I've never been self-conscious about my body or how I look until recently. I don't want to blame anyone for my feeling this way, it is my fault and it's in my head and I've created this insecurity on my own. I let what other people say affect me and it's turning into something more than what I bargained for. Dating and living with a personal trainer has definitely caused these insecurities to surface, of course they have to be there in the first place, but they've been appearing more and more.
People talk about their jobs, it's something that consumes most of our week but when the person you're closest to has a job that involves the human body, it opens a whole new jar. It's the little comments that while many women may find offensive, I try to keep reminding myself that it's his job, he looks and alters bodies for a living - but I'm now beginning to see how much it's been affecting me. I'm exhausted, I did a leg work out last night and about half way through my first set, I was shaking, shaking to the point where I was getting close to the feeling of passing out...but I kept going and finished 45 minutes later. I called my mom and she advised me to take a day off and most people may feel guilty for a few seconds and then get over it but I've been feeling guilty since I spoke with her last night. She's right, I do need a break, but I have that little voice that keeps telling me to keep going, that taking a day off will do so much damage. Most people have to force themselves to get up and go to the gym, I'm at the point where I need to force myself to not go to the gym.

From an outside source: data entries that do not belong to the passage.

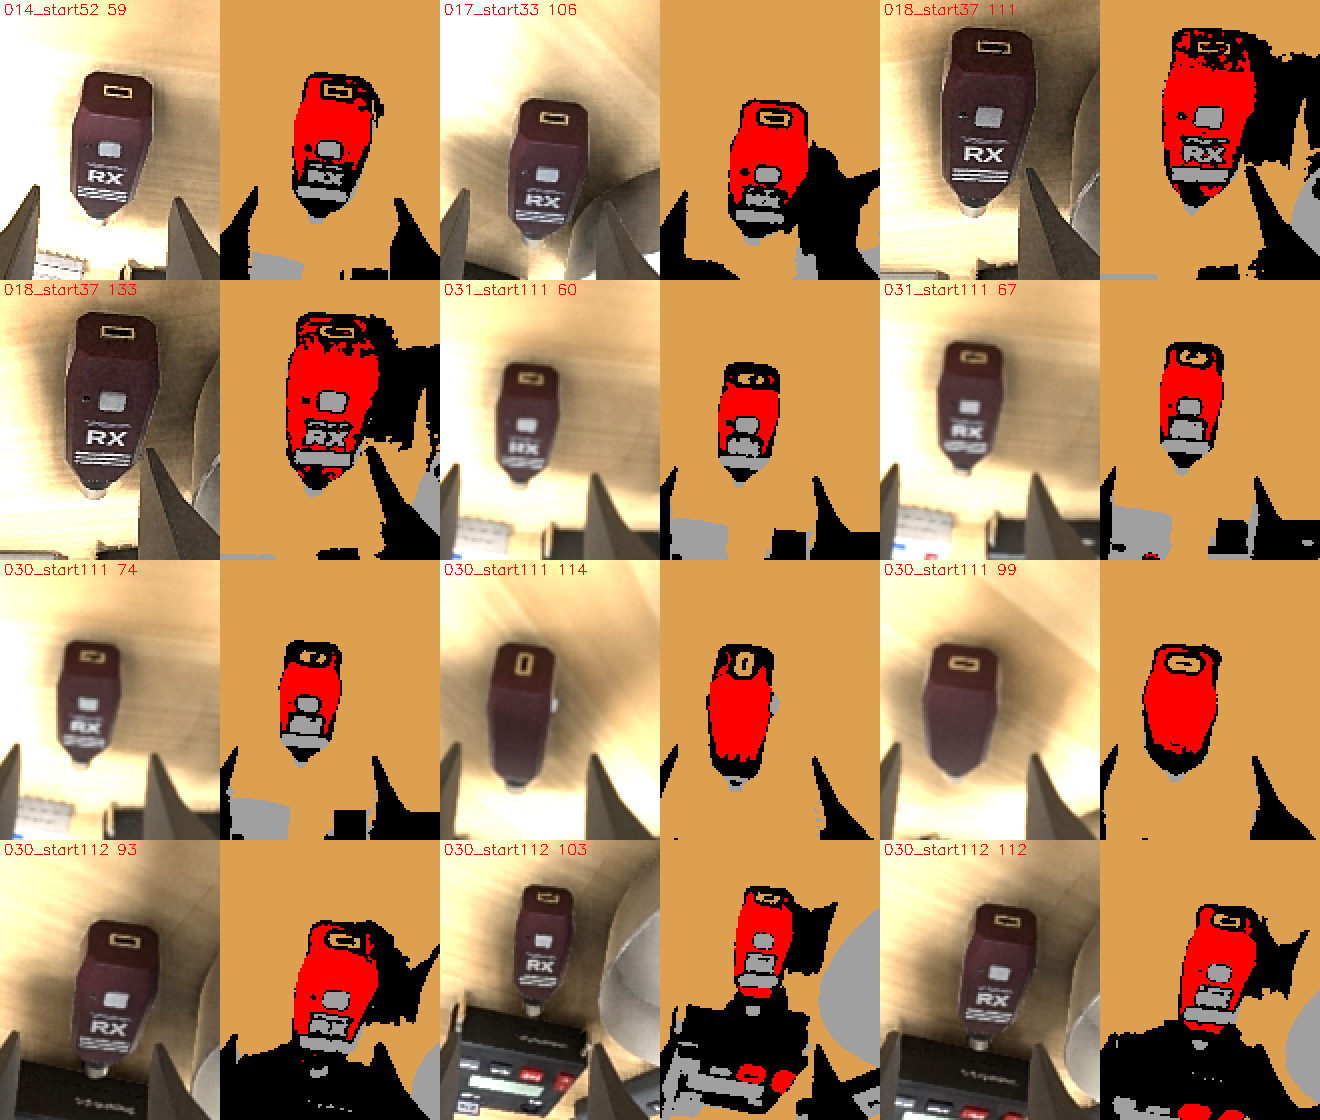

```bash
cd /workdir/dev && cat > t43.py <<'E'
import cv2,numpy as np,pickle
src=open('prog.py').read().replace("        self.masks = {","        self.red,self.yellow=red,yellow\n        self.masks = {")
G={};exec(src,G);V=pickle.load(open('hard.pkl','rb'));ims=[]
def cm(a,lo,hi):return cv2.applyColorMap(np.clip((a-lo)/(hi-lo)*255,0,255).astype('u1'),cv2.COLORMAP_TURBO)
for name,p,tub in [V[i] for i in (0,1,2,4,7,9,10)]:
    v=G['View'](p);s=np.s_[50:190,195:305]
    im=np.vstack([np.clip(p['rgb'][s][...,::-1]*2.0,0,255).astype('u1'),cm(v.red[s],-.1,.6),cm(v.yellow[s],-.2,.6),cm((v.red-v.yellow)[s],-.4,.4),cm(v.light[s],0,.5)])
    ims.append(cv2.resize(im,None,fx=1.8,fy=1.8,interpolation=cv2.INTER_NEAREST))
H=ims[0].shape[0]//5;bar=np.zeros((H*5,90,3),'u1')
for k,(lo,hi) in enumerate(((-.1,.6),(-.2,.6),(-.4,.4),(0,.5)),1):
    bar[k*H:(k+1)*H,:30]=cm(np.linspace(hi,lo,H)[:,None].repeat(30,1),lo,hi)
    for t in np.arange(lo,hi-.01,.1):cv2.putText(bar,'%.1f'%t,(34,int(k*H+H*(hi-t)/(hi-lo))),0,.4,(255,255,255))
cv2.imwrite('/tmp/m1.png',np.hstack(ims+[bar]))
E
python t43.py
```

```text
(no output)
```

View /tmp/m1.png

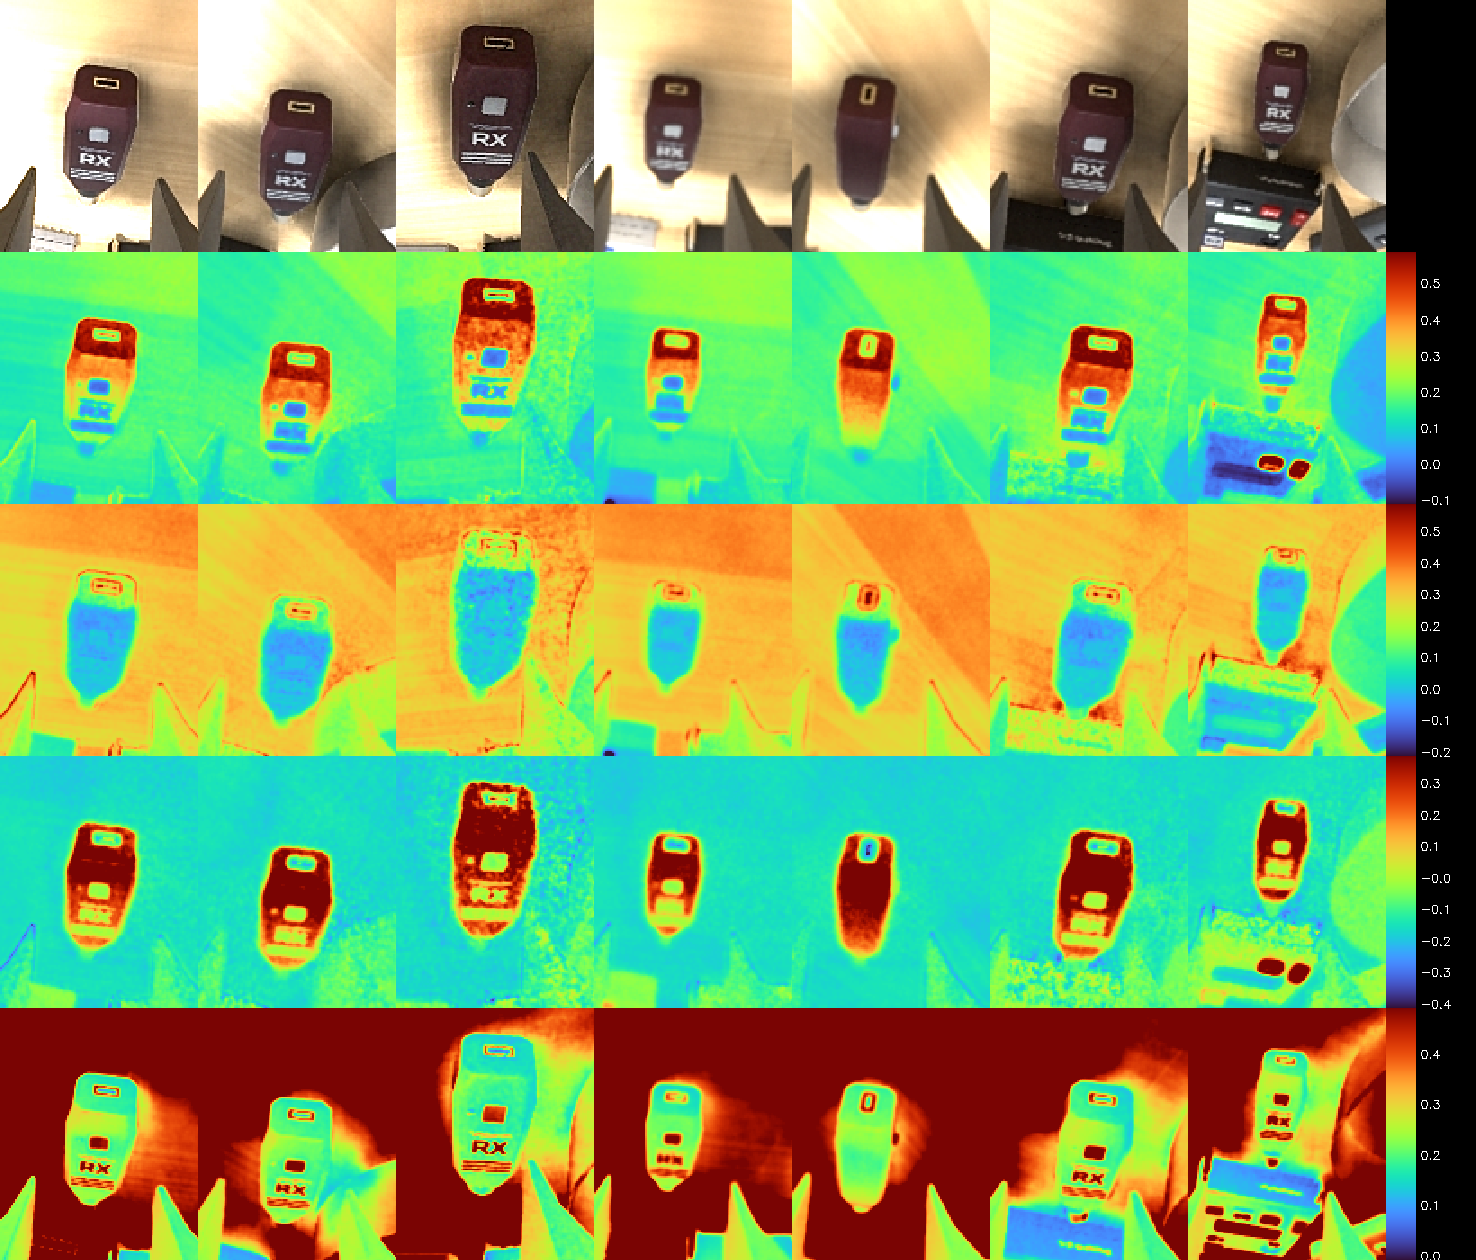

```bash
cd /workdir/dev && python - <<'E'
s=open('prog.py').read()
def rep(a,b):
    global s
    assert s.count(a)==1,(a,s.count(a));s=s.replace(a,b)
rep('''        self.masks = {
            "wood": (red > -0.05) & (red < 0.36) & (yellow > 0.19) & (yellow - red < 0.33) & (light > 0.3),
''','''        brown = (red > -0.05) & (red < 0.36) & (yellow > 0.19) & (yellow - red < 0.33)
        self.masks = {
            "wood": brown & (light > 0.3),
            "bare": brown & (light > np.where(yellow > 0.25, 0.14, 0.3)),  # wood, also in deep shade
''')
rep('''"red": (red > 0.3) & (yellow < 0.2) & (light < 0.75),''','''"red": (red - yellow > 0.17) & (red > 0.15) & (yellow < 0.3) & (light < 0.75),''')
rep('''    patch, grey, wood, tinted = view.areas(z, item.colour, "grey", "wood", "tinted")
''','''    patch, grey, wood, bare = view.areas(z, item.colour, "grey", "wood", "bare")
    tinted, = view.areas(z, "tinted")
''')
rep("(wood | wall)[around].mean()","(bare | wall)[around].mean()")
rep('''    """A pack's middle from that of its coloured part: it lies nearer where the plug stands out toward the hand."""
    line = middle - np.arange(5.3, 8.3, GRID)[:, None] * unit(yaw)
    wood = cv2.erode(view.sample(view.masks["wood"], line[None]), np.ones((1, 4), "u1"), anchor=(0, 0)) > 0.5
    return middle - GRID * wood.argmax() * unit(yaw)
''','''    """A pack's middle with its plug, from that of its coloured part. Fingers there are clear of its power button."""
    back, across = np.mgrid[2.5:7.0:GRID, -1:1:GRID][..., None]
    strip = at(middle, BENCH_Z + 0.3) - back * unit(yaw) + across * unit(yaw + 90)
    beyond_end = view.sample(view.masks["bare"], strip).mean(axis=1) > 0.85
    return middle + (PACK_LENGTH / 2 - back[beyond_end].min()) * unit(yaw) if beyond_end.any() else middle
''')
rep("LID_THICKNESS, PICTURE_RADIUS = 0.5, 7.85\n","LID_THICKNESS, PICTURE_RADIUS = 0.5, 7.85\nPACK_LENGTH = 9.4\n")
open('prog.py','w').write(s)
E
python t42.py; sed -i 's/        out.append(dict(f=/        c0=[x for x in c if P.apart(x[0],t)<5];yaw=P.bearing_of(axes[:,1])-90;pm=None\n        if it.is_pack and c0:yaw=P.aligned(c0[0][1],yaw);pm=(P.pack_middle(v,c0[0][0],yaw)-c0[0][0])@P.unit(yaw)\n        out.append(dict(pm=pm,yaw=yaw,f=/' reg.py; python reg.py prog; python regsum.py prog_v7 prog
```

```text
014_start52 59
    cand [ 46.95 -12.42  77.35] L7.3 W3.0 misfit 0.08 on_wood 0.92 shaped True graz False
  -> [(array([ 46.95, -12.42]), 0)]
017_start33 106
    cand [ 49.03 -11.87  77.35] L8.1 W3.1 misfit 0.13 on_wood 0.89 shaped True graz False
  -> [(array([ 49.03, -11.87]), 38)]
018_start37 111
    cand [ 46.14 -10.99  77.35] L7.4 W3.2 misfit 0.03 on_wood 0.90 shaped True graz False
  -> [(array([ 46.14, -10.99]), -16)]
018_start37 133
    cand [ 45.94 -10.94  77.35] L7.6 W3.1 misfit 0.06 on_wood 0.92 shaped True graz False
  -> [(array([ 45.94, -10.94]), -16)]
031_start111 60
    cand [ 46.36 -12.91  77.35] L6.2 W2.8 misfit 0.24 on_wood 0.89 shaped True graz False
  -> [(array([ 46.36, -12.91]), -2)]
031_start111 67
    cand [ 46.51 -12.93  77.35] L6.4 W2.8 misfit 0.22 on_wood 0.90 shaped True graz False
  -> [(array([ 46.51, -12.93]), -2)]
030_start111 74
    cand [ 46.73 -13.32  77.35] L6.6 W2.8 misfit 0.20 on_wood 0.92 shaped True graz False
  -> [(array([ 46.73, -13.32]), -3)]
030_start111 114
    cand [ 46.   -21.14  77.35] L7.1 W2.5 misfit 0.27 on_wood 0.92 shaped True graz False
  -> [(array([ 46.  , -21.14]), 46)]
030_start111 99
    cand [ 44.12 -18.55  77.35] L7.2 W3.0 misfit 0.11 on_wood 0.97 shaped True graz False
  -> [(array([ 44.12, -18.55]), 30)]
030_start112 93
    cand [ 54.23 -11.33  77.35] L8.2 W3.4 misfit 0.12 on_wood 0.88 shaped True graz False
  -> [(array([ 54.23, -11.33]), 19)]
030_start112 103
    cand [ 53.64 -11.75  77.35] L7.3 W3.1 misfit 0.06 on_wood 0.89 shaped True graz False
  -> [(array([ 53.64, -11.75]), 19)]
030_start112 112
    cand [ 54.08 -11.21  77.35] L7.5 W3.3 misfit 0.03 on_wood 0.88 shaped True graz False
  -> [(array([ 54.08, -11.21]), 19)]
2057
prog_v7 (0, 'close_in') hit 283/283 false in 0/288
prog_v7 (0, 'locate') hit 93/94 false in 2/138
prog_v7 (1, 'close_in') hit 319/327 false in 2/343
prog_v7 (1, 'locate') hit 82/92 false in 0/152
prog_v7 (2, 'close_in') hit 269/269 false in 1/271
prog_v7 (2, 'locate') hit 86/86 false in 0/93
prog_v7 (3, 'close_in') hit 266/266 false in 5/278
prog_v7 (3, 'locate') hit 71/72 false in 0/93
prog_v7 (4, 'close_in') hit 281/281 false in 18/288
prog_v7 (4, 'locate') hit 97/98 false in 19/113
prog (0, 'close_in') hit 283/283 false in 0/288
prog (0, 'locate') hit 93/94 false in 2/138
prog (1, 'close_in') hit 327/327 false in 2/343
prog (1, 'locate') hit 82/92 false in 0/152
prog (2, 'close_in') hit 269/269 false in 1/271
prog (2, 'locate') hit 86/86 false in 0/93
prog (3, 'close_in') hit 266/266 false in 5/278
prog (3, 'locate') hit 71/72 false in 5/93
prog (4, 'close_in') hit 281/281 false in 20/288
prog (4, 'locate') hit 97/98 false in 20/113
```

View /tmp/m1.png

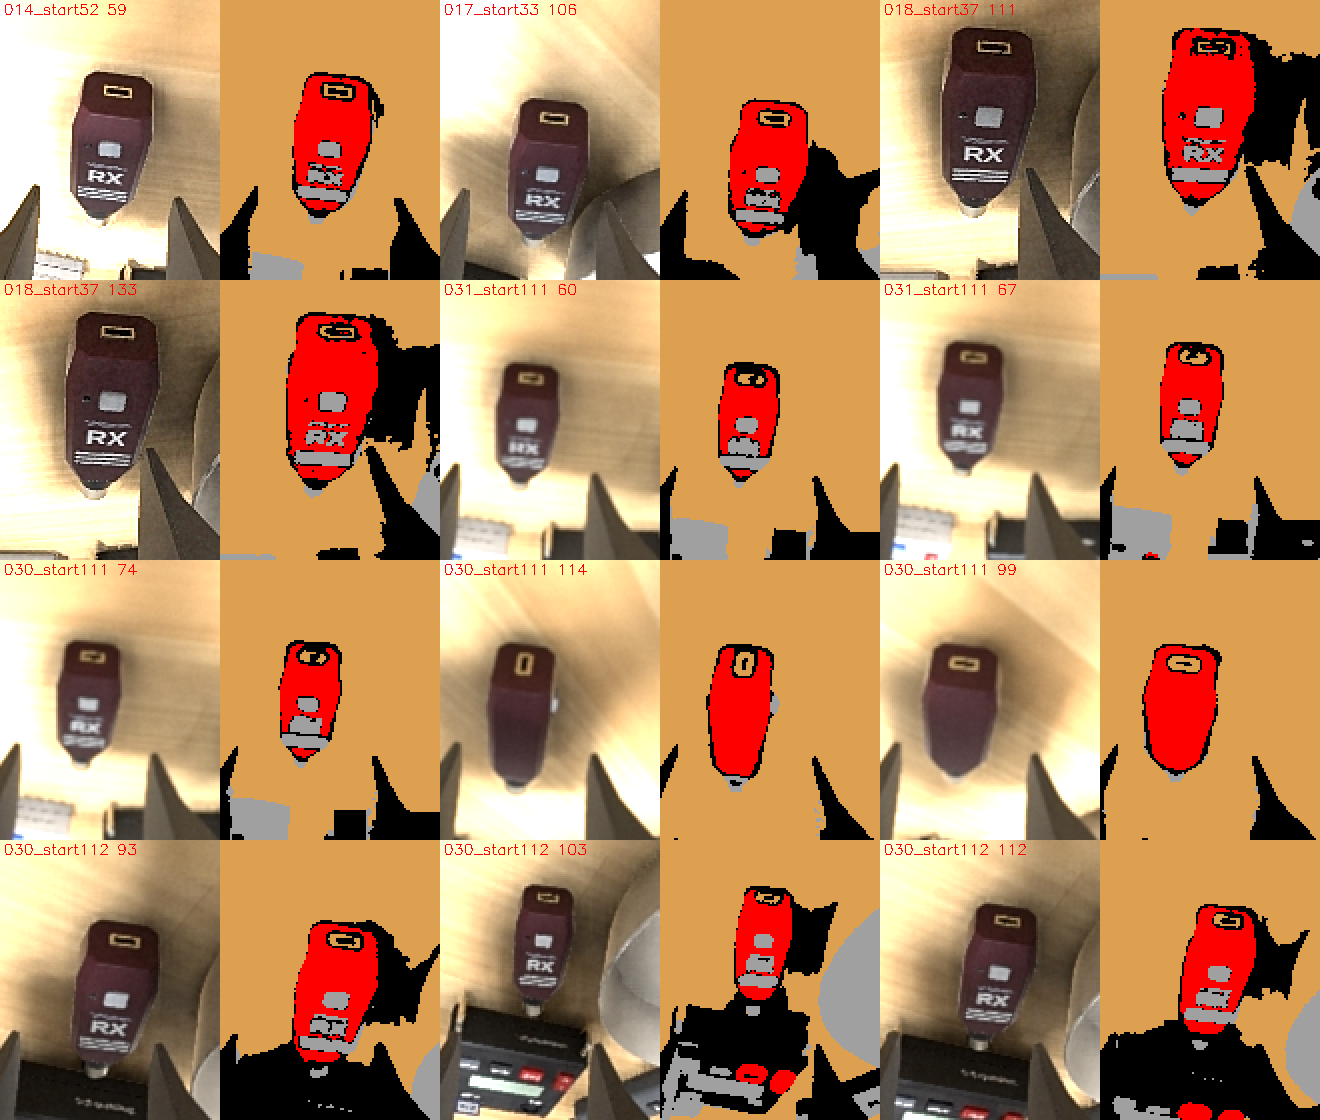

Living with a personal trainer constantly has me wondering if I look okay, does he still want to be with me even if I'm not as fit as a few of his clients that are my age? It honestly makes me feel like I'm just not as fit or as thin as his clients, who out of about 10 clients - 2 are men. One of them in particular he talks about a lot since she's doing a fitness show and they do at least 3-4 work out sessions a week and a couple posing sessions. As humans, we are so quick to compare ourselves and judge others appearances (some of us try not to, but we slip up) so try having one of your boyfriend's clients be your age and all he can talk about is how great she looks. Or, my favorite, when he points out the areas that I carry "water weight" in, mostly my stomach and upper arms, in case you were wondering.
So out of all this, I am obsessed with going to the gym and the worst part is that I go at least 4-5 days a week and feel as though I haven't seen any improvements. I feel disgusting sometimes. If I eat a piece of bread or have a slice of pizza I feel so fat. I'm obsessed with my body image and it's totally freaking me out. I've NEVER been like this before and I think it's escalated since I moved in with my personal-trainer-boyfriend. I'm not to the point where I'm going to starve myself, but I constantly hate myself if I eat something that's not completely healthy.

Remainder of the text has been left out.